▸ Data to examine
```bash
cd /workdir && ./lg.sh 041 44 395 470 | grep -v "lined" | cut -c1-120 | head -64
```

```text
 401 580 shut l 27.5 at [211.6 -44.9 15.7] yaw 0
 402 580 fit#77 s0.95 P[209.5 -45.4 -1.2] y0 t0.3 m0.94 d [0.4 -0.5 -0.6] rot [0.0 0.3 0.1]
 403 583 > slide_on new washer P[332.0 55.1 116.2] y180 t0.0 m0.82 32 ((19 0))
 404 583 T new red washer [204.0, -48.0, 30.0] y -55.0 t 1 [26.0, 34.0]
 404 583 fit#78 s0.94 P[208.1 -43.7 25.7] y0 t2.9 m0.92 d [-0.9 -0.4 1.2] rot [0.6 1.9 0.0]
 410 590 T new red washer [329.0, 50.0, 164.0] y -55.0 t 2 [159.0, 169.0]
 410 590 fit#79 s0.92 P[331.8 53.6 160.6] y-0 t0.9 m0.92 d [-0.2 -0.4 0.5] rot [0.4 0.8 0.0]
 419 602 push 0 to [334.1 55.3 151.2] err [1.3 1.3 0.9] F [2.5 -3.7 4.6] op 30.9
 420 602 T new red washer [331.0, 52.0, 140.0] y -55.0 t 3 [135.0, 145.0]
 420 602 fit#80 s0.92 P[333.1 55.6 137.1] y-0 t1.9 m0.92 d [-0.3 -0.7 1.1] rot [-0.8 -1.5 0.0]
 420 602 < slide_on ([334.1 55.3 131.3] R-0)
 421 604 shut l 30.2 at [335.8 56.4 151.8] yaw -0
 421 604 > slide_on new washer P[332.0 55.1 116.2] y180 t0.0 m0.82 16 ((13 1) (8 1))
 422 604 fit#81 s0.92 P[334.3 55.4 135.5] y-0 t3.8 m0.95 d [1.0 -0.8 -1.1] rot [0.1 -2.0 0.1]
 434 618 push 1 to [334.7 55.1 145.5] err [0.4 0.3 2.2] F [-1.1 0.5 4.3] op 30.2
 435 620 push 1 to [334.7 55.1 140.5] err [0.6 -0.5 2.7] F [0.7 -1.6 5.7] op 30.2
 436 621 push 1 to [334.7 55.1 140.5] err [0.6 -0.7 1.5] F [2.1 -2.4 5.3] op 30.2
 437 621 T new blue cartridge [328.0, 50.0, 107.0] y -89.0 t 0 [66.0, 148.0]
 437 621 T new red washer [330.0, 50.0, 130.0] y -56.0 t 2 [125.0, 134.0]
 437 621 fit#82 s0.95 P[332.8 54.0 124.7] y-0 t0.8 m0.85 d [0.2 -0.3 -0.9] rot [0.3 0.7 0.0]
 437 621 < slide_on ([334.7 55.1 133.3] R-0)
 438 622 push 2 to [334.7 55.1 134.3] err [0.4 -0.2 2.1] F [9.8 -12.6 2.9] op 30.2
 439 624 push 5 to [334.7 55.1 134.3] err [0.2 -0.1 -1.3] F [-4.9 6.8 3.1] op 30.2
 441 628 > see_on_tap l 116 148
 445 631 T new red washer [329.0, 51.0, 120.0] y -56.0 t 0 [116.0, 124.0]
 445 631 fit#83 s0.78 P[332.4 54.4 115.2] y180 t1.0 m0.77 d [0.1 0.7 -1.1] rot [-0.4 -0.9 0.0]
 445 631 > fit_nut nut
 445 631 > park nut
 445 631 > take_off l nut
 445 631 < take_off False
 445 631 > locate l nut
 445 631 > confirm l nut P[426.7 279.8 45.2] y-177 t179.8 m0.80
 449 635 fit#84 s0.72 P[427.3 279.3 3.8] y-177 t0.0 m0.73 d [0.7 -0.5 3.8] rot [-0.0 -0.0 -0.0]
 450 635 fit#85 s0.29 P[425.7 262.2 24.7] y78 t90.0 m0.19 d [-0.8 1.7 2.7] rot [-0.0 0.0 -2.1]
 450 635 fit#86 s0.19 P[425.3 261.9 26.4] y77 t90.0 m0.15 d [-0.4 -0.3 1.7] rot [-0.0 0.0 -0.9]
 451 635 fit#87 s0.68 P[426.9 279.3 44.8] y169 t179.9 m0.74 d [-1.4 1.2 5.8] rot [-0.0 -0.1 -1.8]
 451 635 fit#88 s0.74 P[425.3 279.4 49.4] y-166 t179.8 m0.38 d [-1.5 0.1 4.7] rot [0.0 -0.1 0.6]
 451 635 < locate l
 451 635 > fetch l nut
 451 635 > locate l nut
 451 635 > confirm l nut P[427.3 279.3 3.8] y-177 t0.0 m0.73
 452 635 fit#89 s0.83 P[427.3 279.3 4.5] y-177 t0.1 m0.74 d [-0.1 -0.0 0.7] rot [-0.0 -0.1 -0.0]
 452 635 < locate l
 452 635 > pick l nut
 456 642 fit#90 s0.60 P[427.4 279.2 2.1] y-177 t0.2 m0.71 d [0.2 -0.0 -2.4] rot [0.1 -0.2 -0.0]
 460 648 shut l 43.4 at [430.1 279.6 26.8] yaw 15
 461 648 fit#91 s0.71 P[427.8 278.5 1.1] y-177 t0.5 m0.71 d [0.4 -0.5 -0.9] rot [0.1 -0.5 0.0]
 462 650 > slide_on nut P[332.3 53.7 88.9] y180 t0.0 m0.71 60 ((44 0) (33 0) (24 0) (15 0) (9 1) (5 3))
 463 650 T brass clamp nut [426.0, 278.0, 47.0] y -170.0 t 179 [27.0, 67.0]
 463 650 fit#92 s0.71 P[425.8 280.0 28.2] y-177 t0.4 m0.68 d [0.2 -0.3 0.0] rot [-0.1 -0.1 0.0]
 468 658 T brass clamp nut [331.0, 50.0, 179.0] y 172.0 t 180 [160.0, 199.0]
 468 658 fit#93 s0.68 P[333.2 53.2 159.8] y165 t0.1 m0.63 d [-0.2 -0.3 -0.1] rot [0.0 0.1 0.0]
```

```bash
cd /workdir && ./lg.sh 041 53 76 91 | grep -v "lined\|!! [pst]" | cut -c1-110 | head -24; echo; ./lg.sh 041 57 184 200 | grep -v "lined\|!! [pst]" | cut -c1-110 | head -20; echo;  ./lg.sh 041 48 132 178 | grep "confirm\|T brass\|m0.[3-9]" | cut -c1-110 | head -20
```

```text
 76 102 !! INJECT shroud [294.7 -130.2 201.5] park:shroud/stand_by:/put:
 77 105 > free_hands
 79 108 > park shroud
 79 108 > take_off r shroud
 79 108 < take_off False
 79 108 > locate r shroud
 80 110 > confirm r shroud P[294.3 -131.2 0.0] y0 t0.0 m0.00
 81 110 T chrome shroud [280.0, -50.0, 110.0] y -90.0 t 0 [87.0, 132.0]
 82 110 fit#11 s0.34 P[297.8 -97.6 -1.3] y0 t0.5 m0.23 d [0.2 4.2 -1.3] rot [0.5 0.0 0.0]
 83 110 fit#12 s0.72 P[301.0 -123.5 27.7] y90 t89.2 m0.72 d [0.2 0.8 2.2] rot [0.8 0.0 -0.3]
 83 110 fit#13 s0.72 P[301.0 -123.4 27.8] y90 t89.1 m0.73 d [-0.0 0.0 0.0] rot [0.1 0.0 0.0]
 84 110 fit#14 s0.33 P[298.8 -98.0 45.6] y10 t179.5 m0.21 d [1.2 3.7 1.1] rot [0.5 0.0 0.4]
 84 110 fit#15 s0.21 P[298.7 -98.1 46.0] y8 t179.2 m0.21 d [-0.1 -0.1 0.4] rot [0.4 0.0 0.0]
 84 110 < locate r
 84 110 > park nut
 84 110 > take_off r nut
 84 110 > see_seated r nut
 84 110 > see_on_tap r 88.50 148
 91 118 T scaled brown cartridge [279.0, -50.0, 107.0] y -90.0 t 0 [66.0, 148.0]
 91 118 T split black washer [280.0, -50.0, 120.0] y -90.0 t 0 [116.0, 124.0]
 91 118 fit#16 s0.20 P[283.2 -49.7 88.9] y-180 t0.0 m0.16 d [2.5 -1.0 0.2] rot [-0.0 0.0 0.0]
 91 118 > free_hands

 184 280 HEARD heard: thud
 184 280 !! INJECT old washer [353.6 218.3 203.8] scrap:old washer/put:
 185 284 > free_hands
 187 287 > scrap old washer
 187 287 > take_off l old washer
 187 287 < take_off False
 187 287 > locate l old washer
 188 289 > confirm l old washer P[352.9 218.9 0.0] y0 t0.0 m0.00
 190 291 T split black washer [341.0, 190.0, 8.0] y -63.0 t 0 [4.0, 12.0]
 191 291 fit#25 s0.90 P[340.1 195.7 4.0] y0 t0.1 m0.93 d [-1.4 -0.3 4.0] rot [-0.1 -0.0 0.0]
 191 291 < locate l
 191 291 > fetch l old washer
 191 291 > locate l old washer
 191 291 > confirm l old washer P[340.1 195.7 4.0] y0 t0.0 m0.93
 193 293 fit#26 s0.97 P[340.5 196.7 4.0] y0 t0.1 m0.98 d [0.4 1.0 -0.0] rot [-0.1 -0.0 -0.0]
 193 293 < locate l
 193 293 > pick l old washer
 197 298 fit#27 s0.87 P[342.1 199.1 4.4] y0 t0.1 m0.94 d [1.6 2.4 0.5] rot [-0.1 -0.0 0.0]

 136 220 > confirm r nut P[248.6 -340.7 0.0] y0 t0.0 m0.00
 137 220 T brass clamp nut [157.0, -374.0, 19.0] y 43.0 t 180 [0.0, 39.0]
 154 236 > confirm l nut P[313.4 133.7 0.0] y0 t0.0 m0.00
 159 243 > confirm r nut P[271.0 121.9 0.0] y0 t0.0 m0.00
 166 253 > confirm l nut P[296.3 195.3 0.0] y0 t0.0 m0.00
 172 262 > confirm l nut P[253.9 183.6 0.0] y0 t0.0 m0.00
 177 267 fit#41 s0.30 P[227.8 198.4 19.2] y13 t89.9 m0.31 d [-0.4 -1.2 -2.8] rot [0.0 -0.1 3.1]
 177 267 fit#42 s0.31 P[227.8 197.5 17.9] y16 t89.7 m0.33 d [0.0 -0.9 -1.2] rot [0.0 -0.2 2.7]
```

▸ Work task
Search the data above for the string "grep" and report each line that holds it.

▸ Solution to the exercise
cd /workdir && ./lg.sh 041 44 395 470 | grep -v "lined" | cut -c1-120 | head -64
cd /workdir && ./lg.sh 041 53 76 91 | grep -v "lined\|!! [pst]" | cut -c1-110 | head -24; echo; ./lg.sh 041 57 184 200 | grep -v "lined\|!! [pst]" | cut -c1-110 | head -20; echo;  ./lg.sh 041 48 132 178 | grep "confirm\|T brass\|m0.[3-9]" | cut -c1-110 | head -20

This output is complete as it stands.